My daughter, ever polite at age ten, stuck her hand out and shook first with Mitch and then with Karen. Then she nodded and smiled at me. Sue has two dimples just like my sister did. Mine are lop-sided, a dimple on the right and just a line on the left. The perfect dimples I missed out on had appeared on my daughter’s face.

As I bent down to straighten Sue’s pony tail, I caught the look in Mitch’s brown eyes, which were wide open and full of sadness. He no longer had his arm around Karen--he’d had to let go to shake my daughter’s hand.

“Do you mind if we go down to Linda’s house now?” Karen said. “She’s been waiting for us all morning.”

“Oh, of course,” Mitch said, putting his arm back around her. “We’ll talk later,” he said to me as he walked away.


Sue and I went into the garage to get her bicycle, decorated with pink and white streamers for the parade. On the pink wicker basket hanging from the handlebars were the stick-on seals of Japanese cartoon characters that I’d sent her from Tokyo last December. The kids’ parade was supposed to start at noon, shortly before the food would be served in the tents. We had about fifteen minutes.

“Tommie and Jennifer are wearing their Halloween costumes,” Sue said as she wheeled her bicycle away from the wall.

“But it’s only August.
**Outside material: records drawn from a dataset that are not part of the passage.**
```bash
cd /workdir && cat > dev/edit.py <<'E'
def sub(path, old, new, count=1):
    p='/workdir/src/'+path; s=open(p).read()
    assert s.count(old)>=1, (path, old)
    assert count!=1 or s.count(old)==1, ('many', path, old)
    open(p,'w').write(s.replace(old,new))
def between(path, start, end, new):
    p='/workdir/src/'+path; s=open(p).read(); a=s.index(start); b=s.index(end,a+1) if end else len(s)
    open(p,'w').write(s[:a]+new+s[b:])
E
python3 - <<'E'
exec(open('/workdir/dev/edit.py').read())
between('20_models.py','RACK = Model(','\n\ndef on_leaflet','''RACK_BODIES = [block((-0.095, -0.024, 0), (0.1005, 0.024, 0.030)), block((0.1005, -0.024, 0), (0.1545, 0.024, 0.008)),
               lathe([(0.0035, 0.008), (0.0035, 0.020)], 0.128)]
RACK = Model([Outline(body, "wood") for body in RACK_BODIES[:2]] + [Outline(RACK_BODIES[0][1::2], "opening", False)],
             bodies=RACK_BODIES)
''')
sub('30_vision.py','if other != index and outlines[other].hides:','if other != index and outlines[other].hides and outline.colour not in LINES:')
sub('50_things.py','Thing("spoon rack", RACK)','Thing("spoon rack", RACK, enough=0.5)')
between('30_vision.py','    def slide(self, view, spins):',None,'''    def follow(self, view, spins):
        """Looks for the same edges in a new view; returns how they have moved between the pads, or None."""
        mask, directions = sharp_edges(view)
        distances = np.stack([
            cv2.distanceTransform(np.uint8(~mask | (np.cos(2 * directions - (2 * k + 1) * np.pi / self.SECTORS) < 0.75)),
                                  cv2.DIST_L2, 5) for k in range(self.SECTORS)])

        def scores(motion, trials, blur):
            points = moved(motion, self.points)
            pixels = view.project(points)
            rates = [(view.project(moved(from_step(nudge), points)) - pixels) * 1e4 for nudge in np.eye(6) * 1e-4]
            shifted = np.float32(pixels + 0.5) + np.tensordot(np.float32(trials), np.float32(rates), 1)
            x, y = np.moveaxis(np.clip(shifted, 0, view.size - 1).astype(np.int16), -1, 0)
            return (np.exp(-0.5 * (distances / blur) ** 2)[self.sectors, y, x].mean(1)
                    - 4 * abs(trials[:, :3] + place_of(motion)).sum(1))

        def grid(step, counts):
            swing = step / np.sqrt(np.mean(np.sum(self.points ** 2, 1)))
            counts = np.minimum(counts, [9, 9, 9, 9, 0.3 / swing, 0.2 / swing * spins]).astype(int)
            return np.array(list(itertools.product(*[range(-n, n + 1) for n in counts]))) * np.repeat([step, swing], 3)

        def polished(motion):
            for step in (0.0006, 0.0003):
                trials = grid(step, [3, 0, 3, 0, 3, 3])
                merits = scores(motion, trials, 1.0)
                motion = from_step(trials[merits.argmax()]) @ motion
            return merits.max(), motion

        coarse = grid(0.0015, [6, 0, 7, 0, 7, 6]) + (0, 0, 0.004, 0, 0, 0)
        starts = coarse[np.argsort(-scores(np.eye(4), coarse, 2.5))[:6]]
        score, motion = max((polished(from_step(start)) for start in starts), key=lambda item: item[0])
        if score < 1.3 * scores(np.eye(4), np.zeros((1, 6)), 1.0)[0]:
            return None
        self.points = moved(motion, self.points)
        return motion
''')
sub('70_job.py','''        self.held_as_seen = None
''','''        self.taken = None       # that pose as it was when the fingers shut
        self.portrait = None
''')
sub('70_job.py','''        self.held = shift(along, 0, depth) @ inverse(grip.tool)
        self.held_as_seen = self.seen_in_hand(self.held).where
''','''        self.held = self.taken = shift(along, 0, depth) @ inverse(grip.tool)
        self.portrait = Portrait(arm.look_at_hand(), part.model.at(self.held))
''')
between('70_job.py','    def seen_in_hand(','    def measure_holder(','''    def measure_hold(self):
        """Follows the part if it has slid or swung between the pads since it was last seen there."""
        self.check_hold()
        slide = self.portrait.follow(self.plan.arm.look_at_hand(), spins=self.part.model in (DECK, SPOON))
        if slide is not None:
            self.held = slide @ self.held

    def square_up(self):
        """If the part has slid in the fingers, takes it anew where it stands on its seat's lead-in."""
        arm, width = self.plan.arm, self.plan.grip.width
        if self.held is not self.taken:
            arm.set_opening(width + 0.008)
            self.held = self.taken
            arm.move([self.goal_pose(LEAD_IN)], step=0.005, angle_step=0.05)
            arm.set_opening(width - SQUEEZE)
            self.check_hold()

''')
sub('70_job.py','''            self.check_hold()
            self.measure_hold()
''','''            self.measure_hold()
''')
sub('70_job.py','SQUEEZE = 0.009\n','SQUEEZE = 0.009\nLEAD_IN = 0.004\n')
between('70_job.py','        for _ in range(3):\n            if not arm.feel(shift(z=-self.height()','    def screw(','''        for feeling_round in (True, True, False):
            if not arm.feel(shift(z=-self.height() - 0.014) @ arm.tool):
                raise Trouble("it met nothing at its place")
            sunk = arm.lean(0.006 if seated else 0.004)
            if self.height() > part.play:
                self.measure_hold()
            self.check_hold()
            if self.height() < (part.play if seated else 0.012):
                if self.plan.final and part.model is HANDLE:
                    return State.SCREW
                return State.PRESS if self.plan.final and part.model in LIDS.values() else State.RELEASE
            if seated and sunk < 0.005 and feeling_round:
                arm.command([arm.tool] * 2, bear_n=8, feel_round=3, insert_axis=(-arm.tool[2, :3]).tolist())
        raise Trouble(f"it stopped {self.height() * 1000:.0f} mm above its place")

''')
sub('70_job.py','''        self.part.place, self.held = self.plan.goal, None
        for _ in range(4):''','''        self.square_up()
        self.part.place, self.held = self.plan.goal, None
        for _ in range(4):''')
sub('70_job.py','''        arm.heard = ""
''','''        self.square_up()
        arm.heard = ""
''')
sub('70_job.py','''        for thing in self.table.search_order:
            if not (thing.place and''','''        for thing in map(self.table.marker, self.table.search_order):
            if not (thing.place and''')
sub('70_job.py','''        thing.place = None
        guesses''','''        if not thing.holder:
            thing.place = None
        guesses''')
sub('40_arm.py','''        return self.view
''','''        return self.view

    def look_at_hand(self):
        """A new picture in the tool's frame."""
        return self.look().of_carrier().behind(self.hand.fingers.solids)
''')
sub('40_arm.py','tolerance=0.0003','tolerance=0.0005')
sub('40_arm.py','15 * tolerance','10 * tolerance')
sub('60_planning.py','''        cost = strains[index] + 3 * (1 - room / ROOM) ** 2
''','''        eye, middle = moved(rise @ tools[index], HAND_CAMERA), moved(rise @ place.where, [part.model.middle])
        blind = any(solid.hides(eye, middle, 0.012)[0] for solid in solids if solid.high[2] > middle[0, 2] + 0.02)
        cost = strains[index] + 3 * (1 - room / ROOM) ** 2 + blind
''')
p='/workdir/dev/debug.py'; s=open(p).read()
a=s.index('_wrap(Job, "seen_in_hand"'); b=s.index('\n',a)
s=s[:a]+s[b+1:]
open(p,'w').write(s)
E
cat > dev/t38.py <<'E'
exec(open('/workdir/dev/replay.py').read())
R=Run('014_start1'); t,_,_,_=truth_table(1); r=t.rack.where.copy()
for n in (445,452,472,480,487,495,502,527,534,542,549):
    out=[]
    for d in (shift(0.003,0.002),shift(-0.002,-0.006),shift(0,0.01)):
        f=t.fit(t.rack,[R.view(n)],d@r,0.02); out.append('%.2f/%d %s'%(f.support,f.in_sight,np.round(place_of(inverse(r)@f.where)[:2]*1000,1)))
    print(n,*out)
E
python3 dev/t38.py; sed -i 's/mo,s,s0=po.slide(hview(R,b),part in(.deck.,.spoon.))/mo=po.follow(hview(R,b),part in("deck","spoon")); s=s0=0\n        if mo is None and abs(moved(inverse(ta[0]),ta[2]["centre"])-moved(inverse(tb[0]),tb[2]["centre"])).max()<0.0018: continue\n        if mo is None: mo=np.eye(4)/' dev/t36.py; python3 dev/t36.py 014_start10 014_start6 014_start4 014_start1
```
Why do they already have their costumes?”

She shrugged. “They’re wearing last year’s.”

“How do you know?”

“I saw them. I remembered.”

“You have a good memory.” I couldn’t recall what my own children had worn for Halloween last year, a week before I left. “Did you want to wear your costume, too?” I asked. “Maybe we can still find it.”

“Nah,” my daughter shook her head. “That’s okay. I don’t really care.”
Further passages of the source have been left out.